His late father, Conrad, who Steven calls his “superhero,” taught him a lot about resilience. Although he passed away in 2007, Steven believes his spirit is with him everywhere he goes.
“In 2007, I had qualified for the IFR in Okla. and was supposed to leave on a Tuesday, but I got a call on Monday telling me my father had passed,” recalled Steven. “It was a rough week, but I still went to the finals. Looking back, he was an old school dad. He was tougher than I was. I think I inherited that from him.”
His thick skin prepared him for his lengthy rodeo career, which began at the age of 8 when he got on his first bucking horse. What happened next would make most kids give up, but true to Derek’s nature, he was undeterred.
“My dad owned a feedlot and once a month, they’d have a cook out to get everyone together,” said Steven. “Someone said, ‘Let’s throw a Gussert boy on a steer.’ They asked me if I wanted to ride one. They put a rope around him and put me up there, and I rode him pretty far. Next thing I know, I wanted to ride them all the time. One day, my dad came home and asked if wanted to do my first rodeo. He grabbed a ratty bareback riggen out of the saddle room and the only instruction he gave me was to try to lift my hand to my nose—sounded simple. About the fourth jump, the leather broke and I hit myself in the nose. I’ve been hooked ever since.”
It took him a couple of years to win his first saddle, but in 1982, he won the MRCA and again in 1983, 1984 and 1985. After that, he started riding bulls at 15 and qualified for his high school state finals.

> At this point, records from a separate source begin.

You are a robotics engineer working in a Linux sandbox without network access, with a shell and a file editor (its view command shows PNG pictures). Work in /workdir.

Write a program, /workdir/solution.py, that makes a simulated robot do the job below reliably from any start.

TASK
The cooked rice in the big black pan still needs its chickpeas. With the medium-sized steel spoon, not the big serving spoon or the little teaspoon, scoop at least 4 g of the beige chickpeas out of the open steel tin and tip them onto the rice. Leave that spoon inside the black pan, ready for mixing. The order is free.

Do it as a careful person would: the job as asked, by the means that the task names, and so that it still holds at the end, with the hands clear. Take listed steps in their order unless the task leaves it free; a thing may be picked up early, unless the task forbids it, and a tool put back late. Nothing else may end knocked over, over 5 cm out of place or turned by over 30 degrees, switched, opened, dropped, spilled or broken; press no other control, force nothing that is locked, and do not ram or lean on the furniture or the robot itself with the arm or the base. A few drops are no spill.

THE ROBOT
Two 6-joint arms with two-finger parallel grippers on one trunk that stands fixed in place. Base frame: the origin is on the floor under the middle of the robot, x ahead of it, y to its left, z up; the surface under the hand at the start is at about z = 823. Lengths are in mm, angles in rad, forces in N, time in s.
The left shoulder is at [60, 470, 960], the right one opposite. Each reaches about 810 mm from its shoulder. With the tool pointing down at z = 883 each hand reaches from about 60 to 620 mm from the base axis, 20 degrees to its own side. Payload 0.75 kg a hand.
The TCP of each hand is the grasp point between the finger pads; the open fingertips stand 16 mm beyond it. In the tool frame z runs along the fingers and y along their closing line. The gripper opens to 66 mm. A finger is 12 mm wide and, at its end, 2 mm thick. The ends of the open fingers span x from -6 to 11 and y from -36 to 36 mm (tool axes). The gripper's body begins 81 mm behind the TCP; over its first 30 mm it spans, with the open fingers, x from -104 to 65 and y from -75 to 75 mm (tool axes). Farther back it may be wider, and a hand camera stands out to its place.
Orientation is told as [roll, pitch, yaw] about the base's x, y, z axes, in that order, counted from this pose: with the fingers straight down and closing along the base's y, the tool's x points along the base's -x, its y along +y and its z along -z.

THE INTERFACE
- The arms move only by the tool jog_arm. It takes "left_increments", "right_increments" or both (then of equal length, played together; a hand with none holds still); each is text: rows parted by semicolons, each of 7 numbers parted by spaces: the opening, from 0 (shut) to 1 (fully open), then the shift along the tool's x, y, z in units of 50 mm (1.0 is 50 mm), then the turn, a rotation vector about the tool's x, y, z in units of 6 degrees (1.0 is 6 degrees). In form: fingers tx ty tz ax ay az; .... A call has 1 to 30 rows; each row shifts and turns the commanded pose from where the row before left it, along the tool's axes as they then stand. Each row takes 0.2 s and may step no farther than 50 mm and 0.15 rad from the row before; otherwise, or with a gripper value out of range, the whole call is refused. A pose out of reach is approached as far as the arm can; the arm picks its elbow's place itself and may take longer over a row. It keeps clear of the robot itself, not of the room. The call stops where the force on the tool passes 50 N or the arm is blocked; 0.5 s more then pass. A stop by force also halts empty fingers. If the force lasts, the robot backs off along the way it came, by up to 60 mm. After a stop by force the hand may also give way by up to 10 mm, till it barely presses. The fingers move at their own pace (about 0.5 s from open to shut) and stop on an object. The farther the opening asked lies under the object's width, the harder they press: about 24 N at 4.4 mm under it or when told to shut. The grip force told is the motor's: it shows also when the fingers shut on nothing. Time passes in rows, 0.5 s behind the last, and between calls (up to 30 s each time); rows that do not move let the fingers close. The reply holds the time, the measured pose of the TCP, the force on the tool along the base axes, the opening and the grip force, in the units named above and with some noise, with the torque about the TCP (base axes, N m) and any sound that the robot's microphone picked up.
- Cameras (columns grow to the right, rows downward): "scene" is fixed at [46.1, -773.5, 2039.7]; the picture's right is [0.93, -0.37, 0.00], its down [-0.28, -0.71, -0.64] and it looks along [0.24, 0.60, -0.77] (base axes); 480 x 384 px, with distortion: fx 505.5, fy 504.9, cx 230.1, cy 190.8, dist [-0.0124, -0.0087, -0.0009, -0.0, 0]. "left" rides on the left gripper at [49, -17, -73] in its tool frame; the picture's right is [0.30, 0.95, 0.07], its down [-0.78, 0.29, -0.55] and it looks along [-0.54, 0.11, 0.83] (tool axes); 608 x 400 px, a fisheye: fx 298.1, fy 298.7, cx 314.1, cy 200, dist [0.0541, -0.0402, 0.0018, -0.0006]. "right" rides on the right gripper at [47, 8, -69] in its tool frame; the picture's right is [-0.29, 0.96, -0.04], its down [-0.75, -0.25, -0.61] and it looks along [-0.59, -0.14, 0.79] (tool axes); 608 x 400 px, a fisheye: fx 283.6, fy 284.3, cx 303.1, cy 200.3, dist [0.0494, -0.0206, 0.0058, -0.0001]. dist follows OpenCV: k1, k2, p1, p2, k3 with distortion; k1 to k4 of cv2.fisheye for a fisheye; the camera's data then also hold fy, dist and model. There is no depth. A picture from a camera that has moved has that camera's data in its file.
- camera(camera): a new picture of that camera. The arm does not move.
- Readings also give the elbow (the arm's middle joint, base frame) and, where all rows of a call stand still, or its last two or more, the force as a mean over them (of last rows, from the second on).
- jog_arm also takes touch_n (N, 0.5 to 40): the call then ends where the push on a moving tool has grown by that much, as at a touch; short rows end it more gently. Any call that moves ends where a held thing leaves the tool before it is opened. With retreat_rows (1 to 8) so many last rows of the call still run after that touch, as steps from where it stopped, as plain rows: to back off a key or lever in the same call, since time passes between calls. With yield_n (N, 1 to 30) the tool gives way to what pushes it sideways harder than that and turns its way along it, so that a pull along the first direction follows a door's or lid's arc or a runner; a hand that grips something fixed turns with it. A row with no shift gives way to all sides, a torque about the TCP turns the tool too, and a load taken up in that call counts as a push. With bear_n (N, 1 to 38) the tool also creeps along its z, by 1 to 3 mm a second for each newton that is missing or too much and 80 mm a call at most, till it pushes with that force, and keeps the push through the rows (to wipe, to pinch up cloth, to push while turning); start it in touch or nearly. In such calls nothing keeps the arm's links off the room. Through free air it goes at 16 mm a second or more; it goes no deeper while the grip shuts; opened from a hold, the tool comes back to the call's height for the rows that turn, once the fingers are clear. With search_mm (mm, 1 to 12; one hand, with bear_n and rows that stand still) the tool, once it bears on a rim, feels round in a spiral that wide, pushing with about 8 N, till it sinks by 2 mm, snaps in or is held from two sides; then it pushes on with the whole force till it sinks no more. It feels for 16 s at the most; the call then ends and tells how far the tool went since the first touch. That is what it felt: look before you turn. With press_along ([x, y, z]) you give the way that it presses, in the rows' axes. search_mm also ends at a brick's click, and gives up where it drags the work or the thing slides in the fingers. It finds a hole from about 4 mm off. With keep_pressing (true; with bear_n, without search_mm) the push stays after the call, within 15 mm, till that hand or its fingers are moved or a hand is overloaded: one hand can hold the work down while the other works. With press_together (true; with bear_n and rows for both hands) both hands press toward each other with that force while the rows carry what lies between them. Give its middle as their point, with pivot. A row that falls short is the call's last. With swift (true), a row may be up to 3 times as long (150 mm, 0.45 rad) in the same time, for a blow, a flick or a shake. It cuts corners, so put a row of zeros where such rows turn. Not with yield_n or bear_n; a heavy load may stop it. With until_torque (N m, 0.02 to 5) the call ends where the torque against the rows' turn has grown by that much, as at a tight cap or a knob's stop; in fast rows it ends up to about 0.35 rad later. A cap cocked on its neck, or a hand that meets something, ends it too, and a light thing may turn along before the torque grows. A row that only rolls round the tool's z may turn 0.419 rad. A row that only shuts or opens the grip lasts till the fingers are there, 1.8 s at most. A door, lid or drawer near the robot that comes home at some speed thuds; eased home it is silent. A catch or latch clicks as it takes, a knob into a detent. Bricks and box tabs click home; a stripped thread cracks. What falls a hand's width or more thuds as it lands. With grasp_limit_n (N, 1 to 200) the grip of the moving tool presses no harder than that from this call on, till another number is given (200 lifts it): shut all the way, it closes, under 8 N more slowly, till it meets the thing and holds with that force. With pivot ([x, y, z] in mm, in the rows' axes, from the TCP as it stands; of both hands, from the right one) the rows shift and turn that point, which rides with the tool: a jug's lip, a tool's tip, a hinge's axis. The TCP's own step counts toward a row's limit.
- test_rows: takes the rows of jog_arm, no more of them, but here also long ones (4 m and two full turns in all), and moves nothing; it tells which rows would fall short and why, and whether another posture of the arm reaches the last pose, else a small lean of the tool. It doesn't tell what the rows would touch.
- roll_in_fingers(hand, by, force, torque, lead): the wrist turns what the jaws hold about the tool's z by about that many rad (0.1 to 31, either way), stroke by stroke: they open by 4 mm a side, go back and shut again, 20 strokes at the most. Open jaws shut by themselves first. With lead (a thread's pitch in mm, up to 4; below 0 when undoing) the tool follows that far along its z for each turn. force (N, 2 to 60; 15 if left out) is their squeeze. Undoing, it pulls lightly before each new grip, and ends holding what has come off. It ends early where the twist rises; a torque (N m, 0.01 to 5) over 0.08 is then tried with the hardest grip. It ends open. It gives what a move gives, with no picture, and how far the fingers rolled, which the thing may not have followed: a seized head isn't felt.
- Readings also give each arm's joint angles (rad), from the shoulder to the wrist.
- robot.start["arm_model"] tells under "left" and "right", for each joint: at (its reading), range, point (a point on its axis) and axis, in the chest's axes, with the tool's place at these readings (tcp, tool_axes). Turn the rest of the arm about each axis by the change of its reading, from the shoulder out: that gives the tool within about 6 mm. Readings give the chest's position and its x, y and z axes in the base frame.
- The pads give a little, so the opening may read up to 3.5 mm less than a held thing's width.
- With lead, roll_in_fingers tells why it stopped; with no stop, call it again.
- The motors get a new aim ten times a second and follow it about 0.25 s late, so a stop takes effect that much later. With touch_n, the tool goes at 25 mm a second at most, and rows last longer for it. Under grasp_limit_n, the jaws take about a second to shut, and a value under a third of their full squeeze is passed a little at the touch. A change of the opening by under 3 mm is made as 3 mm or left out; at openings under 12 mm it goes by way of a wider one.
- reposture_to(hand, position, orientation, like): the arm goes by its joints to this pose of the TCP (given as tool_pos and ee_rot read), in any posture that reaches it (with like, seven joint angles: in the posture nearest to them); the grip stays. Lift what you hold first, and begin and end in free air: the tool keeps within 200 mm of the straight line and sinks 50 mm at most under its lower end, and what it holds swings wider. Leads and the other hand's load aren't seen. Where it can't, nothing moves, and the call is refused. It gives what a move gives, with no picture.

He continued his rodeo career throughout high school and into college at Southwest Oklahoma State, then got involved professionally. He’s competed in the International Finals Rodeo (IFR) nine times in the bareback riding category and is a six-time ARCA bareback championship, but retired in 2009.
“I had a rodeo company I started in 2005,” said Steven. “At that time, I had 80 bucking horses for rodeo stock. I was still riding and trying to put on rodeos, but I was stretching myself too thin, so I retried when I could and not when I had to.”
Called G-Money Rodeo, Steven’s company aims to produce rodeos with integrity and nothing more. Additionally, he’s also an ACRA director and is responsible for choosing the horses for the riders, bull fighting, and being a liaison for other ACRA members.
“The job of the director is to choose the best horses to appear at the ACRA Finals,” explained Steven. “Also, if any bareback riders in the ACRA have any complaints or concerns, I take them to the board. I speak for them at the meetings.”
At 45, he’s a single father to two boys, Garrett, 18, and Brody, 16. He’s worked for the Oklahoma Department of Transportation for the past 10 years and loves to fish, play video games with his boys, cook out, go to yard sales and auctions, and savor a nice Pendleton whiskey in his free time. Re-baptized on November 28, 2012, he lives in accordance with his life philosophy: “I can do all things though Christ who strengthens me,” something he’s clearly had all along.